It has been a busy few years for the game of Open-Face Chinese Poker and all of its fans. This game has been one of the fastest growing games ever, and is by far the fastest growing poker variant. Despite being invented jus a few years ago, Open-Face Chinese Poker is everywhere, spreading form Finland and Russia to China, Europe and the United States. Open-Face Chinese Poker has come a long way, but there is still a long journey ahead of it if it is to overtake the likes to Hold’em and Omaha.

As we look ahead to the future of this game, how does the past look for Open-Face Chinese Poker? Below we have listed the biggest milestones for this game since it was invented, all of which have helped to make it the popular game that it is today.

October 2012: Although it’s hard to pinpoint it down to the exact month, at this point in time Open-Face Chinese Poker had made it to the US and was beginning to attract the attention of professional and amateur poker players. The game was introduced a little earlier than October, but this was the month that saw a post on CardPlayer.com, written by OFC pro Jennifer Shahade. Her words would inspire thousands of players to take up this game and without this article, OFC might not be the game that it is today, at least not in the US.

2013: In this year TonyBet decided to shift their attentions to Open-Face Chinese Poker. Owned and run by Tony G, this gambling site had existed for a few years, but they hadn’t really found their identity. Once they adopted the game of OFC as their own, becoming the first online poker site to offer games of OFC for real money, they found their niche and they made it work for them.

Summer 2014: In the summer months of 2014, Open-Face Chinese Poker really took off. During these months it achieved its biggest boost in popularity to date, with many professionals and amateurs discovering the game and raving about it. Shaun Deeb was one of these. A former Hold’em pro, Deeb had tried his hand at many variants and he had done well at most, but as soon as he discovered Open-Face Chinese Poker he refused to let go. These days Deeb is one of the most well-known faces in the offline OFC world. The biggest event in poker, the World Series of Poker, announced there would be no OFC events in 2014, but many other Vegas casinos ran OFC tournaments and cash games, including the Golden Nugget. There were also many high-profile tournaments in other countries including one at the Aviation Club in Paris, and one at the biggest casino in the capital of Finland.

December 2014: This month saw the first World Championship of OFC, which was hosted by TonyBet. The Main Event was won by Mikal Blomlie, whilst the high-roller event was won by Jennifer Shahade, who had already done her bit to help this game grow.

April 2015: This month saw the first OFC Grand Prix event, which was hosted by TonyBet. We covered this event here on this site and have already discussed the positive impact that it had on the game.

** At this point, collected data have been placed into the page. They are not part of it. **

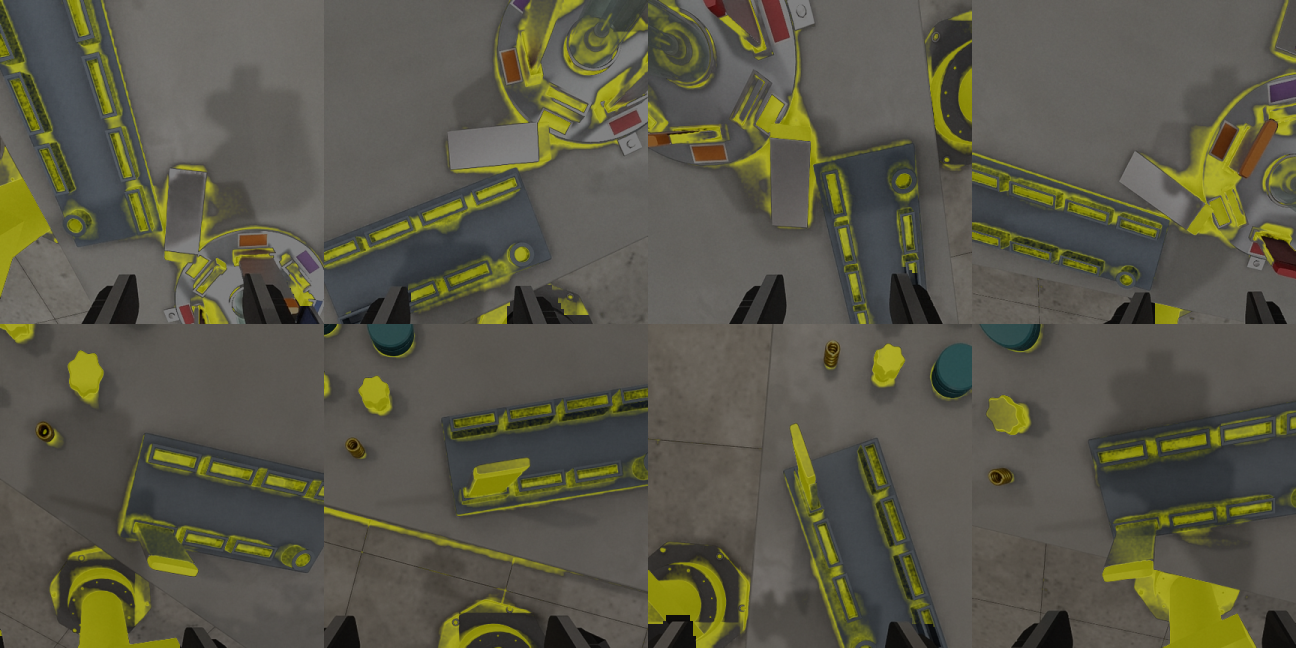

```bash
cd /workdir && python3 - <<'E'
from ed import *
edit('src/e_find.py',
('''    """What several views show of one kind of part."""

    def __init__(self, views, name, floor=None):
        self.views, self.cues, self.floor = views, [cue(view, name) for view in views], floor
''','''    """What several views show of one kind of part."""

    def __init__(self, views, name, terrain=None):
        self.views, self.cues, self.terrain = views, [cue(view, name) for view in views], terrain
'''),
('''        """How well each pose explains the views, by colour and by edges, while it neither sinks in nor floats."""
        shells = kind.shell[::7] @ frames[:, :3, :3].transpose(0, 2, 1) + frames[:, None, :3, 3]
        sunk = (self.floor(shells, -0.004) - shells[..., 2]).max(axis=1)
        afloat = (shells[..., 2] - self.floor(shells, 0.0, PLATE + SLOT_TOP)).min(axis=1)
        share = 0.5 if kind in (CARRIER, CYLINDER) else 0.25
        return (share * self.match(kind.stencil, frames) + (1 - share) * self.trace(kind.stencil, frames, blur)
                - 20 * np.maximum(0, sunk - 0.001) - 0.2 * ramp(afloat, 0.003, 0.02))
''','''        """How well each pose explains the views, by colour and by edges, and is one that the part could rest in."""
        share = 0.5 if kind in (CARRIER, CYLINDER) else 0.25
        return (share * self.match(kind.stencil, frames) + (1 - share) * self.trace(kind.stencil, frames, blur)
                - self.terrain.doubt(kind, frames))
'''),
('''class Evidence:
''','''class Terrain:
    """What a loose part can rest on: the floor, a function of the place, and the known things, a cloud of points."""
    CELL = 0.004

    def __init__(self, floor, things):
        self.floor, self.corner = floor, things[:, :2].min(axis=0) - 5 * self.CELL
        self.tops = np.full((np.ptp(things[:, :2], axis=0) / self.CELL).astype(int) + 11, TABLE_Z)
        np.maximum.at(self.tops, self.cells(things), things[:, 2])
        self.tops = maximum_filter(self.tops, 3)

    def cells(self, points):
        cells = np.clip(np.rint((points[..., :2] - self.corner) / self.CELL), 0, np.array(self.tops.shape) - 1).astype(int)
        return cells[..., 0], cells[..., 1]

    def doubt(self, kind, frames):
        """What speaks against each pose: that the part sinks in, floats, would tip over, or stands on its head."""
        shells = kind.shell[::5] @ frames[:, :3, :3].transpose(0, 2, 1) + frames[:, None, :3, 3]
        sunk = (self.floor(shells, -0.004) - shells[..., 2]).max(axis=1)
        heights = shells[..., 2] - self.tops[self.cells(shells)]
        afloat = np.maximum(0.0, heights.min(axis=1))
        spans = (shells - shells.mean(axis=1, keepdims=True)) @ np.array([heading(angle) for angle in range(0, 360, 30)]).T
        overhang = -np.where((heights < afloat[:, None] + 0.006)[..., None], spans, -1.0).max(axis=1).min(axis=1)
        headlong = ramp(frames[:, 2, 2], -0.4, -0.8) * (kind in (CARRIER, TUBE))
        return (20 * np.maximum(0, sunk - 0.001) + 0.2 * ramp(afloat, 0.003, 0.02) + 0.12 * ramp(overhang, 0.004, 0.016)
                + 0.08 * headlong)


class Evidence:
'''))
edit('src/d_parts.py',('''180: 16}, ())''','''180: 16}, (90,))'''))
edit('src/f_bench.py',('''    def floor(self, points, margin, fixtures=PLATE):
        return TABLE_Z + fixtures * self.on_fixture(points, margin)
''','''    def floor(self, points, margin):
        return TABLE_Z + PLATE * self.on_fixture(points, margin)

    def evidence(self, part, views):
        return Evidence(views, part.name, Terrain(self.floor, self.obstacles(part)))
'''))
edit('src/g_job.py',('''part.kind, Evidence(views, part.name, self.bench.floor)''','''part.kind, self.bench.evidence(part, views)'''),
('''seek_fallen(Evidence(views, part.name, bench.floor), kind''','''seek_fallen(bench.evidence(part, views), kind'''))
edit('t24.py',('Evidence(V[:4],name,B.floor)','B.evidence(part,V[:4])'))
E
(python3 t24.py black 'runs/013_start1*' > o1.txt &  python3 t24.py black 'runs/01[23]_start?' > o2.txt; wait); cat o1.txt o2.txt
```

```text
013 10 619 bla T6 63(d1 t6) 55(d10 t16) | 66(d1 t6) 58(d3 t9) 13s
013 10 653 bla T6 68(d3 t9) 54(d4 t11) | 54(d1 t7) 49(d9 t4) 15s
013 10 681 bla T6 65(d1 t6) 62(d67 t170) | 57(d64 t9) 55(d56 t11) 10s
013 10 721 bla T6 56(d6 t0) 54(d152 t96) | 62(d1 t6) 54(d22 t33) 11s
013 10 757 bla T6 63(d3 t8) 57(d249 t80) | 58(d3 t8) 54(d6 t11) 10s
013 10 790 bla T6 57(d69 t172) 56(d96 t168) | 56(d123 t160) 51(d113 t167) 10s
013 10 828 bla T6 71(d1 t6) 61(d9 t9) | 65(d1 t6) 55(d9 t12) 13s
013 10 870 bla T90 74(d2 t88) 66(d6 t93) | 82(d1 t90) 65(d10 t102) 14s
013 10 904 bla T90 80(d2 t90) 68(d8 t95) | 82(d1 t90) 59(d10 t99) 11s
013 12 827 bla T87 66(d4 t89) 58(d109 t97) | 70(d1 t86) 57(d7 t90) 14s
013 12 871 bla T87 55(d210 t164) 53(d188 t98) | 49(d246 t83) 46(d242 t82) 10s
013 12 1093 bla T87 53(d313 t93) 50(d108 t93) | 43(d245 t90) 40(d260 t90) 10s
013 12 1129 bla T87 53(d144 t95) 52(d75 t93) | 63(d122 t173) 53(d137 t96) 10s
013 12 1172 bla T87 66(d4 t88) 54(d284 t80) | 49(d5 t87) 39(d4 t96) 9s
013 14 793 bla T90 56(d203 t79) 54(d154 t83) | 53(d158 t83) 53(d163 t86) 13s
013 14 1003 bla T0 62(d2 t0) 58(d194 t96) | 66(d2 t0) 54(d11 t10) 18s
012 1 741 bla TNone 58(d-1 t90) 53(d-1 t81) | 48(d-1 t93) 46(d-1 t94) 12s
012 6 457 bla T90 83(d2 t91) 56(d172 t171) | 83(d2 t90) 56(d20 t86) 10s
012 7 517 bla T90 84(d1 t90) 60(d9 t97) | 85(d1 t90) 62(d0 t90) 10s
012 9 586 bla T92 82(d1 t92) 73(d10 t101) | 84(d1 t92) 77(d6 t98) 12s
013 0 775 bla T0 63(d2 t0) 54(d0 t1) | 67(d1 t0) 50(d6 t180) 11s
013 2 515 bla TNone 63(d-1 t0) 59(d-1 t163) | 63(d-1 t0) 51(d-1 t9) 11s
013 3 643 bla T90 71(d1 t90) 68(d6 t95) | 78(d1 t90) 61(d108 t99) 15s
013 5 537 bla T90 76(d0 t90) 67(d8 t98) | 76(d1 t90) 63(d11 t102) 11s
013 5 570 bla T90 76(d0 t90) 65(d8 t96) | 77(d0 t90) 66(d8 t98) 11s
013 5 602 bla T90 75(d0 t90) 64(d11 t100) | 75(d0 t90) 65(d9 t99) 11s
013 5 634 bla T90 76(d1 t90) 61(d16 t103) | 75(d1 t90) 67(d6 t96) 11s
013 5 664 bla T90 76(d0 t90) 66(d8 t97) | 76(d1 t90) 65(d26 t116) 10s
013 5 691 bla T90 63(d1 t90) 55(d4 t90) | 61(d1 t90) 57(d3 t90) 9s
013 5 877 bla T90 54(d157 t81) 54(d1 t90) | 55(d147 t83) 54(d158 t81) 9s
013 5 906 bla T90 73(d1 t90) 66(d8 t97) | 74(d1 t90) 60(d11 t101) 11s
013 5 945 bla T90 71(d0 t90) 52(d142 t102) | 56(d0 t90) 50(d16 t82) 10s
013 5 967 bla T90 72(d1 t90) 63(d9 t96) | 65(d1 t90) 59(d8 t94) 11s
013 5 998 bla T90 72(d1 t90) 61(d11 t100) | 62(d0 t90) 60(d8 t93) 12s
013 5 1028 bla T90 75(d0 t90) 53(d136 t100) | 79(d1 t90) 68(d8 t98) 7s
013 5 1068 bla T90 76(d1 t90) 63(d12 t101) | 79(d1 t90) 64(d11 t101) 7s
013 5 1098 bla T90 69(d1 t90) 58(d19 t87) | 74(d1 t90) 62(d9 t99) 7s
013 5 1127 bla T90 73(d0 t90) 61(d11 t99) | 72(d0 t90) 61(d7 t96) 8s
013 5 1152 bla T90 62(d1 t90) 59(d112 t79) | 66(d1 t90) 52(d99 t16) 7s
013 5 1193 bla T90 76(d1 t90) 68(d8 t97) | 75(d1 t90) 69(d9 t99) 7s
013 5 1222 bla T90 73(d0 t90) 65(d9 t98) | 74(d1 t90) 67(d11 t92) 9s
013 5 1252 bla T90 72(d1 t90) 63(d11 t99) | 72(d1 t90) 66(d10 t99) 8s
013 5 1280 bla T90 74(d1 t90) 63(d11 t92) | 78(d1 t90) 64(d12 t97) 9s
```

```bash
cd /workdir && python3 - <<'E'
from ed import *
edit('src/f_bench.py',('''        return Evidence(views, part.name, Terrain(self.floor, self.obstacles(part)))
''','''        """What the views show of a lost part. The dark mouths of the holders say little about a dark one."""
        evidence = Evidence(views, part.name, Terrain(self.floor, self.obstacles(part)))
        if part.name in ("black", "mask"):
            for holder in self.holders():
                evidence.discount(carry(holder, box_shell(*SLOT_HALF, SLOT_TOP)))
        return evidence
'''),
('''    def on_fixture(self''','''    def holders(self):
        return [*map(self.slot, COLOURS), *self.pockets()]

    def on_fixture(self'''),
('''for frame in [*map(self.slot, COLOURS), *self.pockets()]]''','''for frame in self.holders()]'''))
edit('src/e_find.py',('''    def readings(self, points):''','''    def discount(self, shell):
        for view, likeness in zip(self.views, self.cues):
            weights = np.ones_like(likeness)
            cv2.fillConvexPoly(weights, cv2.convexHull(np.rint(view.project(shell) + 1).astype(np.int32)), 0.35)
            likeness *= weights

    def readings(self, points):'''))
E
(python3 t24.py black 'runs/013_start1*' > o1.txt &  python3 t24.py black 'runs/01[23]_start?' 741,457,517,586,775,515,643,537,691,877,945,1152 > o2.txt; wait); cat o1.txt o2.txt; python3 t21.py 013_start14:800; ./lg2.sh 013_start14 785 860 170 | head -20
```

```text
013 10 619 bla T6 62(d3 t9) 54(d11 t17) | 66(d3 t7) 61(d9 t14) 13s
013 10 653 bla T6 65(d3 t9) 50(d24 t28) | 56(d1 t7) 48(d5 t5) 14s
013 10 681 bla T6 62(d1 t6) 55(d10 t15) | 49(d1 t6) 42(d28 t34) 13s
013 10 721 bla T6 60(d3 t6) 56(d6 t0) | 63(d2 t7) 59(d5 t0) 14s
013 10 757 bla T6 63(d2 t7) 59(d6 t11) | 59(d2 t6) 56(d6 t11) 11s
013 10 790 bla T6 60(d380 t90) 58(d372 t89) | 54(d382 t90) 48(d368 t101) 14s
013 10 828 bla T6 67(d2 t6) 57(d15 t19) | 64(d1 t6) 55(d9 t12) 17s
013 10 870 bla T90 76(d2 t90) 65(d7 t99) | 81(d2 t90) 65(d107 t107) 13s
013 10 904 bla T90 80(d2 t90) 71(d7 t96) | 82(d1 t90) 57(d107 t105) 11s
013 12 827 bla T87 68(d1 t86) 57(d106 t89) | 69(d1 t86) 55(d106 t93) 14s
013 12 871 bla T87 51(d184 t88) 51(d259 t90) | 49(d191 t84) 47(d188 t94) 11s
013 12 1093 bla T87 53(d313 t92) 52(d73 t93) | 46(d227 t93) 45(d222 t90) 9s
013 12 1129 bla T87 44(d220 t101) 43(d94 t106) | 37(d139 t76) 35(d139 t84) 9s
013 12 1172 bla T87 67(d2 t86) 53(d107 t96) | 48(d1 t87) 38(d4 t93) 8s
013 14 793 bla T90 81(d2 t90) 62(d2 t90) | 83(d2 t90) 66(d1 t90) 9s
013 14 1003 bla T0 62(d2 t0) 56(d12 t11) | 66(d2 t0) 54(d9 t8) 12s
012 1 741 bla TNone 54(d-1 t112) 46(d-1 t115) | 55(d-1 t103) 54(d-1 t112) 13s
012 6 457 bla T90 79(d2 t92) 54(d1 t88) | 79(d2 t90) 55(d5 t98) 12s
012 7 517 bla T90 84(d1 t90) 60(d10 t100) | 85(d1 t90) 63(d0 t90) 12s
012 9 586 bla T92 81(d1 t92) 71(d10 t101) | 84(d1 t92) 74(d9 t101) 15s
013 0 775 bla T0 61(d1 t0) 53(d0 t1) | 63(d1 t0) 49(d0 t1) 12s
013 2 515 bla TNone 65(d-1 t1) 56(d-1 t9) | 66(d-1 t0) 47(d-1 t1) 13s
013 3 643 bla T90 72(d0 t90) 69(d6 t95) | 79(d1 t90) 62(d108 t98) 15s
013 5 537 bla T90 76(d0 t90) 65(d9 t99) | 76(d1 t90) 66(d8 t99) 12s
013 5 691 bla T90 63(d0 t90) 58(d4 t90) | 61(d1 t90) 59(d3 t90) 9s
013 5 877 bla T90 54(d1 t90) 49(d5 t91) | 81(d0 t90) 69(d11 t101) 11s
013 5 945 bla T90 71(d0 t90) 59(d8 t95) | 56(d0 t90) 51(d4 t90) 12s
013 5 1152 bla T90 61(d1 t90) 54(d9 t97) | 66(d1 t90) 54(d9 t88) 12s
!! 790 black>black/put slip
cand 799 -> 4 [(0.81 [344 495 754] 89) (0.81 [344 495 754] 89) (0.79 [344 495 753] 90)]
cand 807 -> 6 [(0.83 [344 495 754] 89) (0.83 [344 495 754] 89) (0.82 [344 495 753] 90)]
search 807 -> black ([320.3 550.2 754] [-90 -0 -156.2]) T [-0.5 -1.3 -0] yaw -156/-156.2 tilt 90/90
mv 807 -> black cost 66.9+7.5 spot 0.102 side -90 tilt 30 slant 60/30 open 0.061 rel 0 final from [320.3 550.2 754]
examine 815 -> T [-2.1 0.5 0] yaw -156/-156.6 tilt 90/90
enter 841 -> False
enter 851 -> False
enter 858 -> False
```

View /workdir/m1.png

These are the main dates, but there were many more milestones, including tutorials released by professionals, articles on major poker sites, big tournaments, cash games and so much more. Open-Face Chinese Poker has come a long way in a very short time, and if it continues at this rate then this will be the biggest game in the world in just a few years.

Chinese poker is easy to learn and there is plenty of luck involved – a recipe that emboldens novices to gin up the courage to sit down with top players. There is no betting involved to test one’s nerve, only an appetite for big stakes is required to play. Or low stakes, if the case may be. The stakes are agreed on before the cards are dealt. At this point there is not much reading and game history to bone up on, players need to sit in and play to learn.

 

Chinese Poker is played with two, three or four players with each competitor receiving 13 cards, delivered face down. The players then builds three hands of five, five and three cards. The hands are laid out on the table on top of each other, with the three-card hand on top.

 

The bottom hand must be a higher rank than the middle five-card hand and the three-card hand must be the lowest rank. After the hands are set, players announce if they have been dealt any royalties, strong hands that include a straight flush, four of a kind, a full house or better in the middle hand and a three of a kind on top. Straights and flushes do not count on the three-card hand – trips are the best hand on top.

 

If any player can form three straights, three flushes, six pairs or a Dragon (a 13-card straight) these are “naturals” and automatic winners. Points are awarded accordingly. Once cards have been set and royalties announced, players are given the opportunity to surrender and not play the hand. A surrender costs the player more than losing two of the three hands but not as much as getting scooped, or losing all three hands. Some versions of Chinese Poker do not permit any surrendering and all cards must be played to showdown.

 

Once the cards are revealed, winning hands are determined and points awarded according to the payable. Chinese Poker games are played for points, much like gin rummy. A royal flush on the middle hand is the highest scorer with 50 points – that can only happen with a royal flush down below as well. Unlike poker, it is possible to finish second best in a hand of Chinese Poker and still win some money.

 

There are many variants to Chinese Poker, usually regarding scoring. Other twists include a lowball hand in the middle and dealing two 13-card hands that are matched against an opponent’s two hands.

 

The variation that has caught fire in side games at casino card rooms is a recent innovation and known as Open-face Chinese Poker. It is said to have originated in Finland and was not seen in the United States until 2012. In Open-face, the cards are dealt face-up beginning with a deal of five to each player. From there the hands are built one card at a time. Once a card is set in a hand it can not be moved.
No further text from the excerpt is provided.